Estas críticas que los intelectuales neoliberales esgrimieron desde mediados del siglo XX hasta bien entrados los años 80’pueden responderse señalando, entre otras cosas, que la democracia no es un simple sistema administrativo de elección de representantes. Antes bien, se trata de una forma de organización social que tiene por objetivo actualizar y concretar los diversos postulados relativos a la libertad y a la igualdad, sin desconocer las problemáticas y los conflictos que indefectiblemente quedan involucrados en dicho proceso. Además, si consideramos las particularidades de nuestra realidad latinoamericana, también resultará fundamental comprender que para nosotros, la democracia –con sus imperfecciones, sus límites y sus vicios– tiene por característica eminente la de contraponerse a las dictaduras. Pero este no es el punto que más interesa aquí.

Lo relevante respecto de la cuestión planteada en el párrafo inicial es que, de un tiempo a esta parte, los discursos neoliberales fueron restándole importancia a las impugnaciones contra la democracia hasta hacerlas casi desaparecer.

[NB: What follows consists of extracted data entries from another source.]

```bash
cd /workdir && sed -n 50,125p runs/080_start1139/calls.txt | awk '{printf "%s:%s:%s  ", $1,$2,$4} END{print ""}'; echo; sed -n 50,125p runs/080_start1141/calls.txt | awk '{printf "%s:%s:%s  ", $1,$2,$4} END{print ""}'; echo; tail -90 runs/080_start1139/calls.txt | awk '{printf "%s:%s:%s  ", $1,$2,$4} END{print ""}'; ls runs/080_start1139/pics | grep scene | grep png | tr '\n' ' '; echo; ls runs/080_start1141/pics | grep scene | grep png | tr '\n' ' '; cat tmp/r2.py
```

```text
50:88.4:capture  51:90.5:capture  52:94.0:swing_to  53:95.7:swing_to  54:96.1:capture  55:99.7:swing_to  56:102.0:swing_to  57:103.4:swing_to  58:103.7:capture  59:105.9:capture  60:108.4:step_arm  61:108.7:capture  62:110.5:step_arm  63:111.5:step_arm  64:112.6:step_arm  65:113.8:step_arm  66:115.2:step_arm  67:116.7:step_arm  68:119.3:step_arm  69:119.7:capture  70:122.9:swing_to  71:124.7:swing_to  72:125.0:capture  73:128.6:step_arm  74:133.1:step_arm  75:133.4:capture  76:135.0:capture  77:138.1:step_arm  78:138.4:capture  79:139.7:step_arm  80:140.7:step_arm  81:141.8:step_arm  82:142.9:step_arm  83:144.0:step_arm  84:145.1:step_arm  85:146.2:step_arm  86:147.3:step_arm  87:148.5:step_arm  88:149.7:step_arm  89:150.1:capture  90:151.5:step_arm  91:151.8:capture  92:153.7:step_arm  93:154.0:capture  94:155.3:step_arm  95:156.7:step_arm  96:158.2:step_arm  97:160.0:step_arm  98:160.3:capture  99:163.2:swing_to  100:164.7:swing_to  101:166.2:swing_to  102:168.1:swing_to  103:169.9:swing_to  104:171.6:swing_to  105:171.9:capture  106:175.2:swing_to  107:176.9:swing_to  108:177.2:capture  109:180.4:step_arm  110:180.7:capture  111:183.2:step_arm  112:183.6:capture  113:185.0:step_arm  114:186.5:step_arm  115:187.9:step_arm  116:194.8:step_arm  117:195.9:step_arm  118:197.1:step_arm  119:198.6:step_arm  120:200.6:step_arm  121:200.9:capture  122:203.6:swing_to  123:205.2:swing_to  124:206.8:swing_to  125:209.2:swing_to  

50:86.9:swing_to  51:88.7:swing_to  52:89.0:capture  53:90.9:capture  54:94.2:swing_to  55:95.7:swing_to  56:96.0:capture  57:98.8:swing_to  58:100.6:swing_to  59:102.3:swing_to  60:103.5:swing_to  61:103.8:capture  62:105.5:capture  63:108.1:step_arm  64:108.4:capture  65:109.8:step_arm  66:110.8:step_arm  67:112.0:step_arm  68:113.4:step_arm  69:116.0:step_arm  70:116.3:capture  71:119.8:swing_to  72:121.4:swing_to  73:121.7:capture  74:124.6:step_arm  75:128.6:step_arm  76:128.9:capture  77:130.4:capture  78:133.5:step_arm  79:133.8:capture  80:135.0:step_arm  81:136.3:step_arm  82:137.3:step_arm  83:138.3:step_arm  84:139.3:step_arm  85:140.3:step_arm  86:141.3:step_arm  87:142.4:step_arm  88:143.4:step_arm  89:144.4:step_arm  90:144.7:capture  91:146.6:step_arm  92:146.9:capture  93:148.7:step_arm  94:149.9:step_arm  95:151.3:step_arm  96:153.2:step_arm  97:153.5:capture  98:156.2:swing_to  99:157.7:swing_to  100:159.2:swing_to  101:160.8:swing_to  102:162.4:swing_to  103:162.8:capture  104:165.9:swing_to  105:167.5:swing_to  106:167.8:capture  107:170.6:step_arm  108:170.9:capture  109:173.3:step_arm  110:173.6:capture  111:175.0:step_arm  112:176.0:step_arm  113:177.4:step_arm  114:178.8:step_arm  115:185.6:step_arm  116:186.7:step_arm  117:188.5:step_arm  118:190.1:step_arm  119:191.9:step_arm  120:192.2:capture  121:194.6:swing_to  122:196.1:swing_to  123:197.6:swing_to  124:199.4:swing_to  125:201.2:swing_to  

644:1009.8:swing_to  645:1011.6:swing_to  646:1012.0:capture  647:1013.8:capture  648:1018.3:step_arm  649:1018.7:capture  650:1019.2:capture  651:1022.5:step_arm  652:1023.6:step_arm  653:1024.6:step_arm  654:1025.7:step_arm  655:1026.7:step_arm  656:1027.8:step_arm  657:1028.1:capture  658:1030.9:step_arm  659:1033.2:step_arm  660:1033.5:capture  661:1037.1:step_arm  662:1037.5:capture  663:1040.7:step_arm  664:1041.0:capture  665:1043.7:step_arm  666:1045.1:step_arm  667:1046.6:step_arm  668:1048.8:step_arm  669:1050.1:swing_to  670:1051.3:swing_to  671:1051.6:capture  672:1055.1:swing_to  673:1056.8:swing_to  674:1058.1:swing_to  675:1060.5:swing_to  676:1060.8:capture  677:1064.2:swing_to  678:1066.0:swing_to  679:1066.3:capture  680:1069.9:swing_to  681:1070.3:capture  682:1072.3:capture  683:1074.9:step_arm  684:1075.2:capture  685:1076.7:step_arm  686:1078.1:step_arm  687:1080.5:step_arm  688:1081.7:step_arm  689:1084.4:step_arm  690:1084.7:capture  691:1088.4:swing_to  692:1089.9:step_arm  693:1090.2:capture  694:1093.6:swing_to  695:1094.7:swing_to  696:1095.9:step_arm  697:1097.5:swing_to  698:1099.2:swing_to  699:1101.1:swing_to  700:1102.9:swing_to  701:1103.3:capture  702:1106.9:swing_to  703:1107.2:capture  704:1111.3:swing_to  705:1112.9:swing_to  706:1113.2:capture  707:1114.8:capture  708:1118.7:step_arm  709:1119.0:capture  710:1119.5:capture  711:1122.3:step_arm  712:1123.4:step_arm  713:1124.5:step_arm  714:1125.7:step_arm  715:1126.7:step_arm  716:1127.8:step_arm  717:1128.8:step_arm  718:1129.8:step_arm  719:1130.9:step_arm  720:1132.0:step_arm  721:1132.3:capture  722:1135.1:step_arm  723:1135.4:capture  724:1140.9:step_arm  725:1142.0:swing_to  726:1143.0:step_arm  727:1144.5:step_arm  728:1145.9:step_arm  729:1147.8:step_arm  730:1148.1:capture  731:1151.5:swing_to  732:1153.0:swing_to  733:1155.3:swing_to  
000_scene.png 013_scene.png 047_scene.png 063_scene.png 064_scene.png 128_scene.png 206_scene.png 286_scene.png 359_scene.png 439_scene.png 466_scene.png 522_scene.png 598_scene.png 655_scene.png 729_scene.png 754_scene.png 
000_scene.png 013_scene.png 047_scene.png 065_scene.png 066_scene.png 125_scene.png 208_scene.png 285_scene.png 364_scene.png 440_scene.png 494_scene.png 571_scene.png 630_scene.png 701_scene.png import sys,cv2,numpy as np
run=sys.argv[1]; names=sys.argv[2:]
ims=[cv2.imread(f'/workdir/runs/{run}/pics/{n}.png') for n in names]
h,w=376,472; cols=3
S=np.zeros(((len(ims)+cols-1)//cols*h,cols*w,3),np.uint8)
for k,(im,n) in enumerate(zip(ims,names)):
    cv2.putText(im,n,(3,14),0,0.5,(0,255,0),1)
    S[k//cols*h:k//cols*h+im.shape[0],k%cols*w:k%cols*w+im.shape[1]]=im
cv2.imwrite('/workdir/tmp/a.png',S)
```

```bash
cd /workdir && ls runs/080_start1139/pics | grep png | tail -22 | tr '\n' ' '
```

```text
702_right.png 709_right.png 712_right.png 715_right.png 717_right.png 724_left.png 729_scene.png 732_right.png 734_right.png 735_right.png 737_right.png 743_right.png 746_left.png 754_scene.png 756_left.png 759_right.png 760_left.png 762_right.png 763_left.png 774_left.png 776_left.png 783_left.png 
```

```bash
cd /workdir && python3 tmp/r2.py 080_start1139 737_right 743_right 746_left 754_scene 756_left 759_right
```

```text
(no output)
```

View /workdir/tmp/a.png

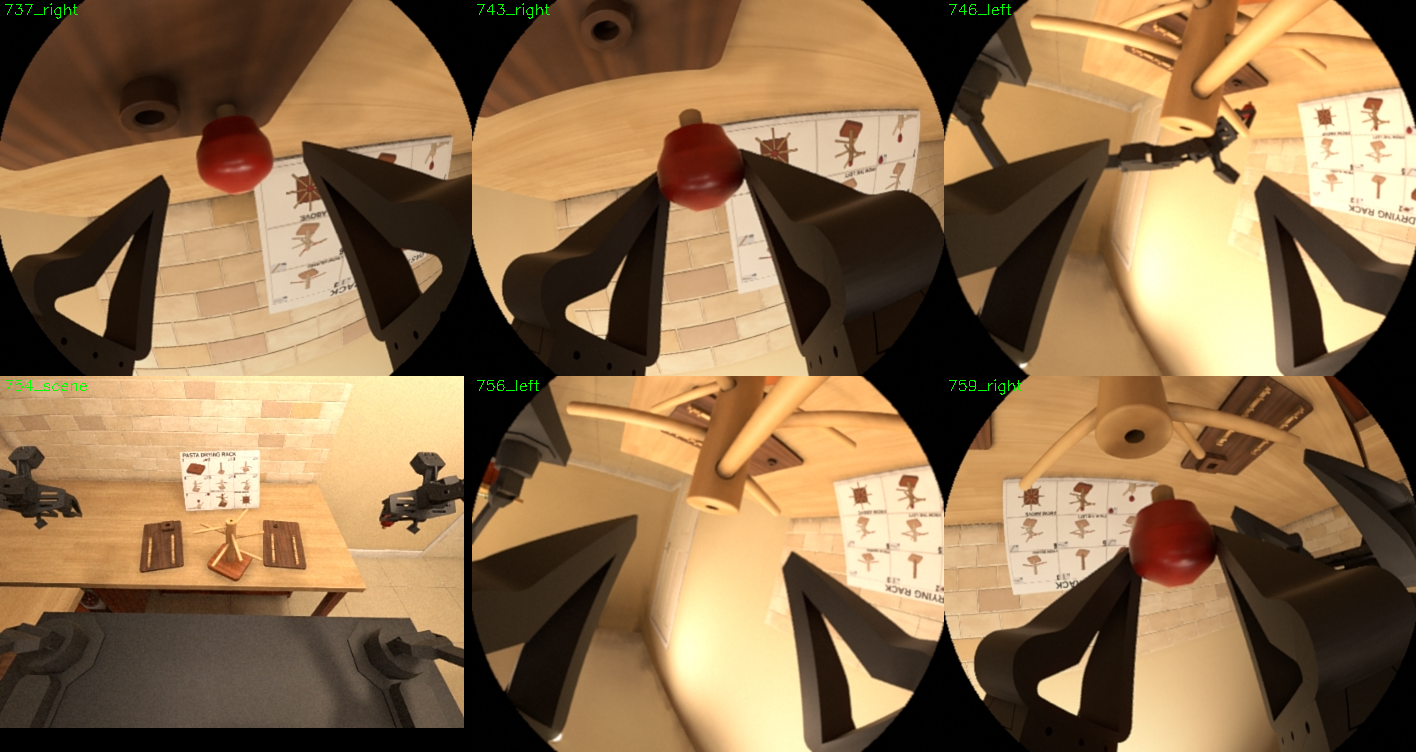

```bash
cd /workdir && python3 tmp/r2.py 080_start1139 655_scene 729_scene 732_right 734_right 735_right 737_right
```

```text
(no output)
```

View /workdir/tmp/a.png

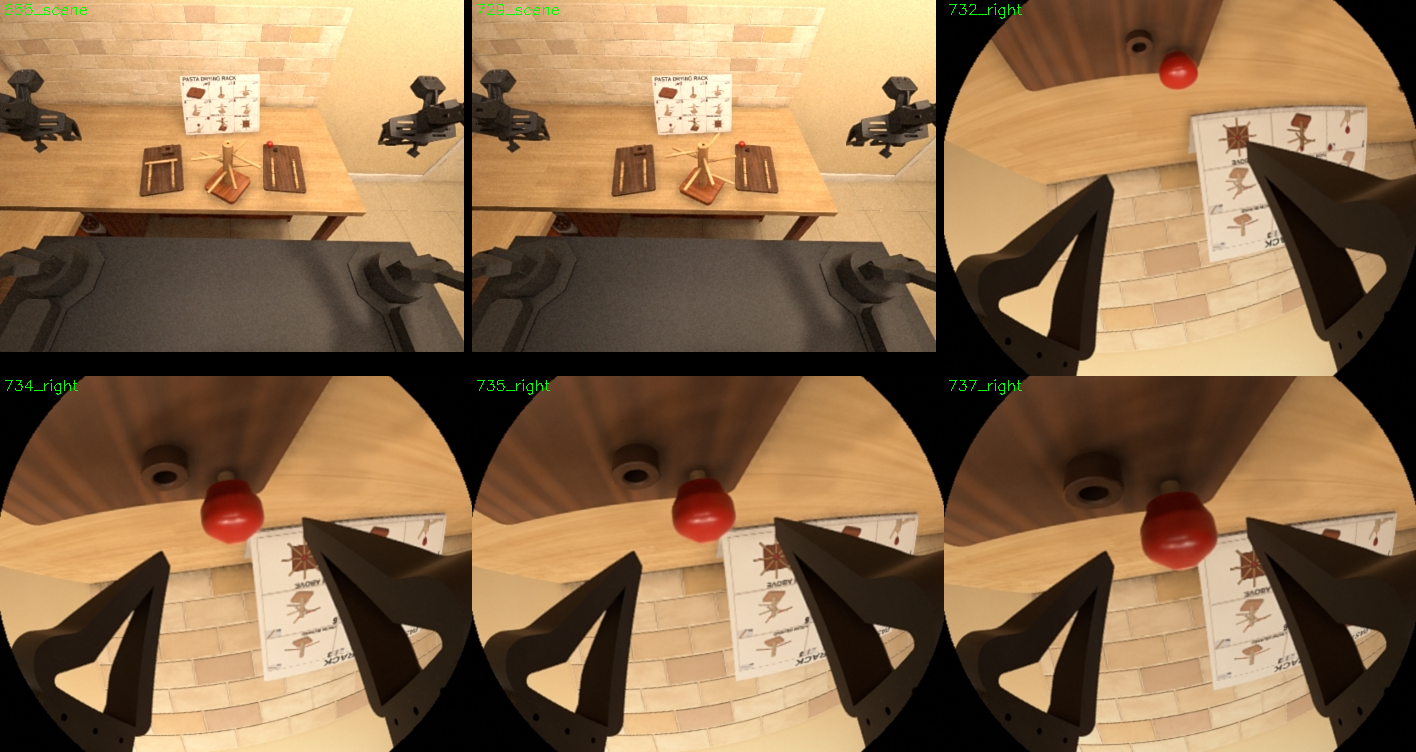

Ante el registro de esta llamativa transformación, se imponen las siguientes preguntas: ¿Qué fue lo que se modificó? ¿El neoliberalismo dejó de ver un obstáculo en el ejercicio de la soberanía por parte de las mayorías? ¿O bien las lógicas de funcionamiento de las democracias fueron desplazándose hasta sintonizar con la impronta neoliberal? 

Ya desde comienzos de la década de 1990, en el marco del Consenso de Washington, los discursos neoliberales impulsaron reformas que tuvieron por objetivo convertir al Estado en una empresa proveedora de servicios y al ciudadano en un cliente-consumidor. Se buscó difundir los principios de la competencia a partir de la desregulación de los “monopolios estatales”. Desde la expansión de esas lógicas, los funcionarios de todos los niveles se sintieron obligados a presentar resultados cuantificables y mensurables. Lo que esto provocó fue que nada se gestionara si no podía convertirse en noticia, acto proselitista o posteo de red social. 

Era sólo cuestión de tiempo para que estas reformas direccionadas en primera instancia a la administración pública permearan las dinámicas de la representación electoral. Este parece ser el punto en el que nos encontramos hoy. Las acciones gubernamentales se reducen a competir por la atención del público, pugnar por lugares de visibilidad, escalar posiciones en los rankings de imagen positiva. La batalla por la visibilidad se ha universalizado: la pugna se produce entre diferentes espacios partidarios tanto como al interior de cada fuerza electoral. La competencia constante y continua es la pauta que indiferencia a los representantes y los va convirtiendo en una masa amorfa que claudica ante la imposición de estos criterios. En consecuencia, las decisiones pasan cada vez menos por el ámbito de la política representativa y cada vez más por los lugares donde el poder concentrado puede manejarse sin ningún disimulo.  

Cabe aclarar, amable lector, que estas líneas no buscan establecer una prédica contra los representantes políticos en general, ni mucho menos una diatriba anti-política. Antes bien, pretenden funcionar como una advertencia: la democracia que conocíamos está dejando de dar las respuestas que de ella se esperan y se necesitan. Esto se debe a que la sociedad que ella supo organizar mutó profundamente en muchos aspectos y en muchos niveles. Y también se debe a que la democracia viene siendo vaciada de contenidos, proceso dentro del cual el neoliberalismo ha cumplido un rol muy importante. 

Ante este cuadro de situación, será vital no dar a la democracia por perdida y repensar las distancias entre la democracia real –aquella que tenemos–, la democracia ideal –aquella que queremos– y la democracia efectiva –aquella que podríamos llegar a construir como forma de disputar la distribución de los recursos–. Para esto último resultará fundamental comprender que en un país en el que 20 empresas concentran el 74% de la facturación de consumos básicos, y en un mundo en donde el 1% de la población posee el 45% de la riqueza, la democracia se convierte para las mayorías en una cuestión de supervivencia.